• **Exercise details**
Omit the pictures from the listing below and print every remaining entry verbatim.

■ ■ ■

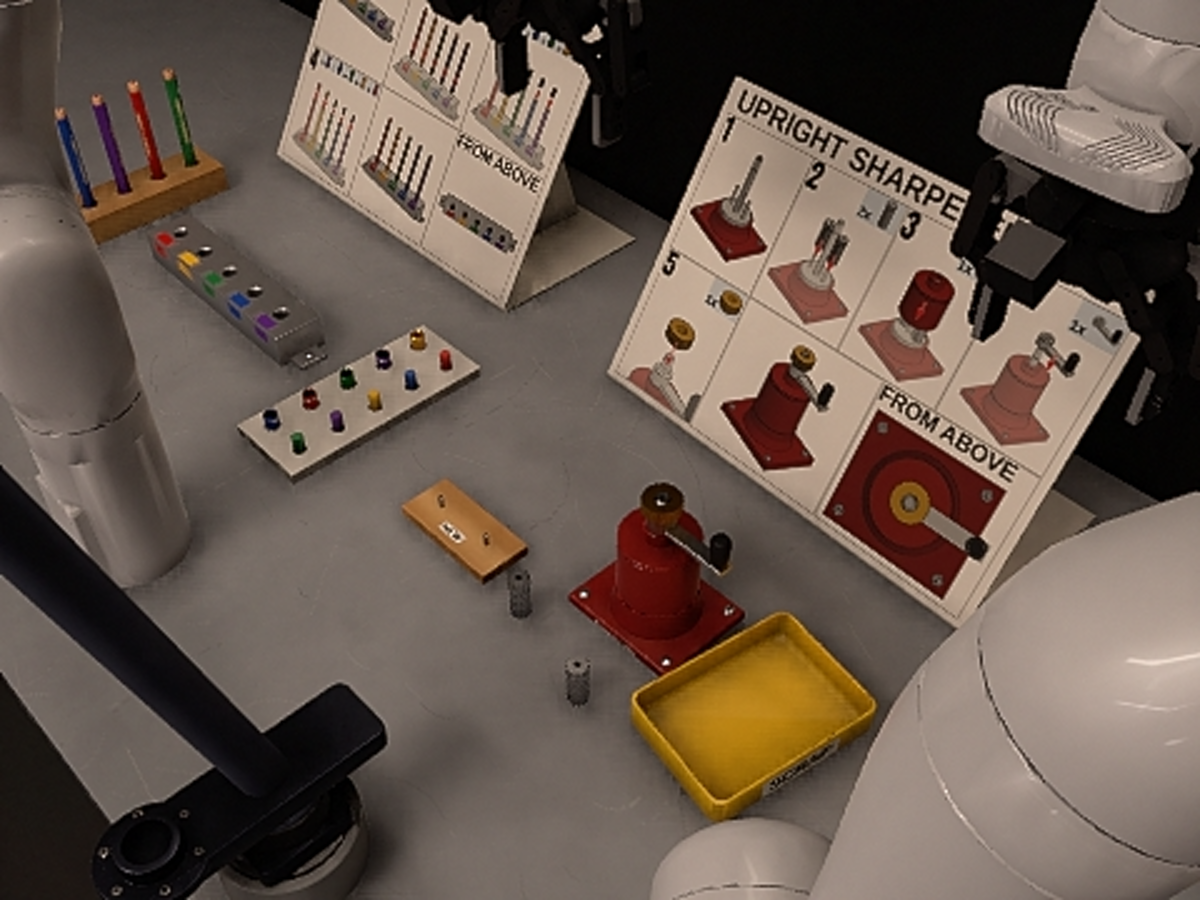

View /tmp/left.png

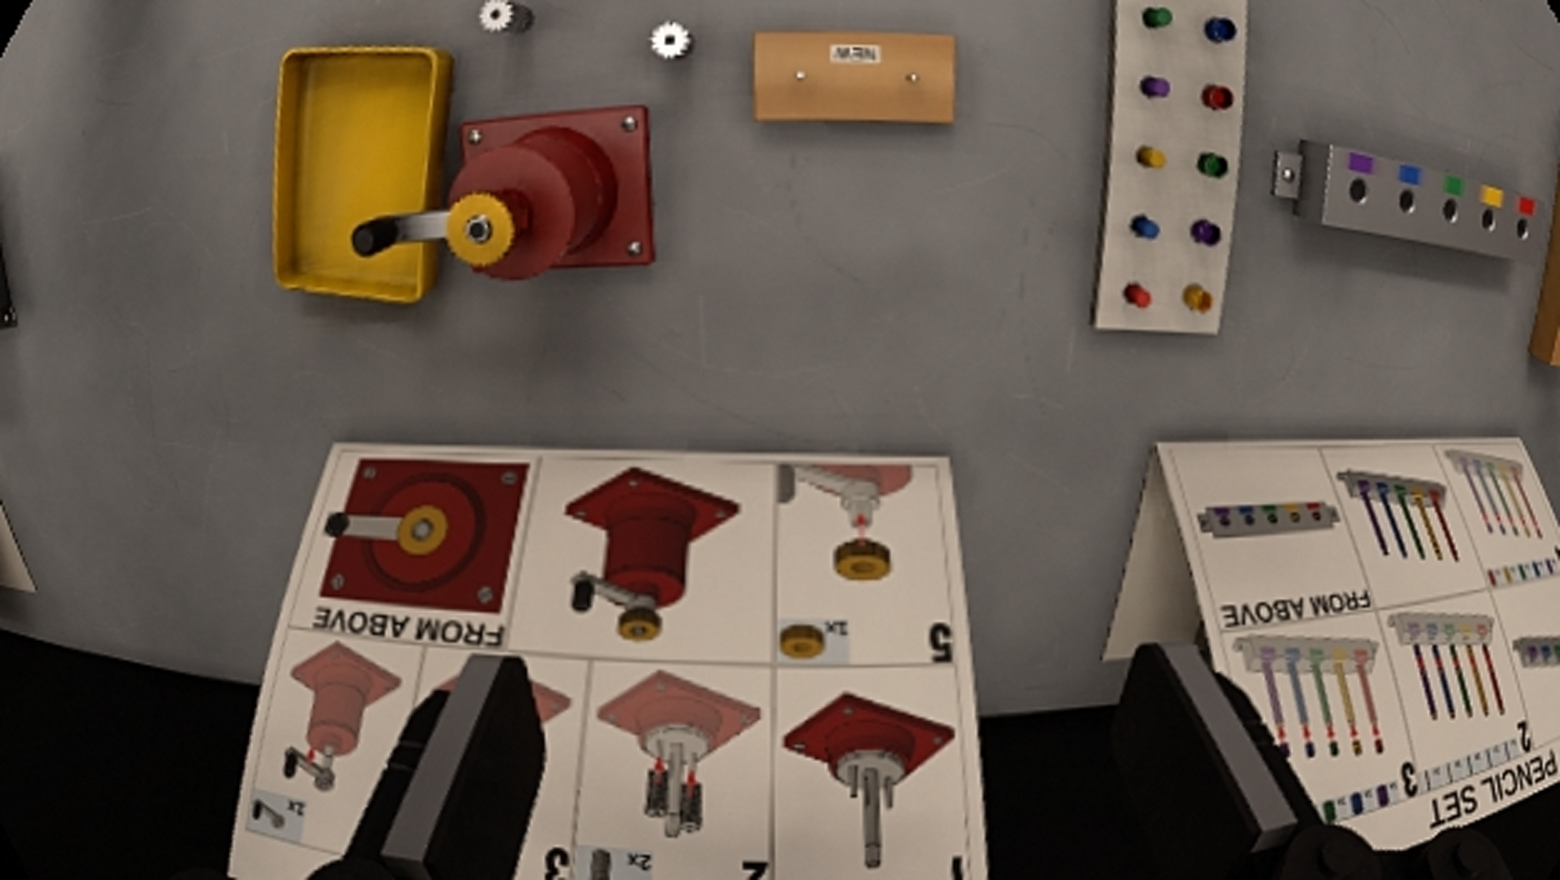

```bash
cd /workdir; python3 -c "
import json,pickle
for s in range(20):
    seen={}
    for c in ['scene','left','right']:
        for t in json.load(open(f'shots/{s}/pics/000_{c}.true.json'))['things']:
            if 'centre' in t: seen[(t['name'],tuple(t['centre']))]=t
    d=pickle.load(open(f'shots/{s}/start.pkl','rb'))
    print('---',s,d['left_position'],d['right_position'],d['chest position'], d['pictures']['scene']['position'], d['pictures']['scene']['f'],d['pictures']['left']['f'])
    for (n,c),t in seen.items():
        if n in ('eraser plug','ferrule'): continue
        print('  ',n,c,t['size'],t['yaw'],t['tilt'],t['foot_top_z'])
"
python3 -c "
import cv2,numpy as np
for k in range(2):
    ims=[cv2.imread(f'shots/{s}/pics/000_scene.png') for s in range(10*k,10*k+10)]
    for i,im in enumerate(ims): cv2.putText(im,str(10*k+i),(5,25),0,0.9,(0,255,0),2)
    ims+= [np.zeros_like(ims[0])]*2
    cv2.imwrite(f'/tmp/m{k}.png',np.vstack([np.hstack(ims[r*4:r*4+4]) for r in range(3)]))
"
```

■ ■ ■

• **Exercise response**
View /tmp/left.png


```bash
cd /workdir; python3 -c "
import json,pickle
for s in range(20):
    seen={}
    for c in ['scene','left','right']:
        for t in json.load(open(f'shots/{s}/pics/000_{c}.true.json'))['things']:
            if 'centre' in t: seen[(t['name'],tuple(t['centre']))]=t
    d=pickle.load(open(f'shots/{s}/start.pkl','rb'))
    print('---',s,d['left_position'],d['right_position'],d['chest position'], d['pictures']['scene']['position'], d['pictures']['scene']['f'],d['pictures']['left']['f'])
    for (n,c),t in seen.items():
        if n in ('eraser plug','ferrule'): continue
        print('  ',n,c,t['size'],t['yaw'],t['tilt'],t['foot_top_z'])
"
python3 -c "
import cv2,numpy as np
for k in range(2):
    ims=[cv2.imread(f'shots/{s}/pics/000_scene.png') for s in range(10*k,10*k+10)]
    for i,im in enumerate(ims): cv2.putText(im,str(10*k+i),(5,25),0,0.9,(0,255,0),2)
    ims+= [np.zeros_like(ims[0])]*2
    cv2.imwrite(f'/tmp/m{k}.png',np.vstack([np.hstack(ims[r*4:r*4+4]) for r in range(3)]))
"
```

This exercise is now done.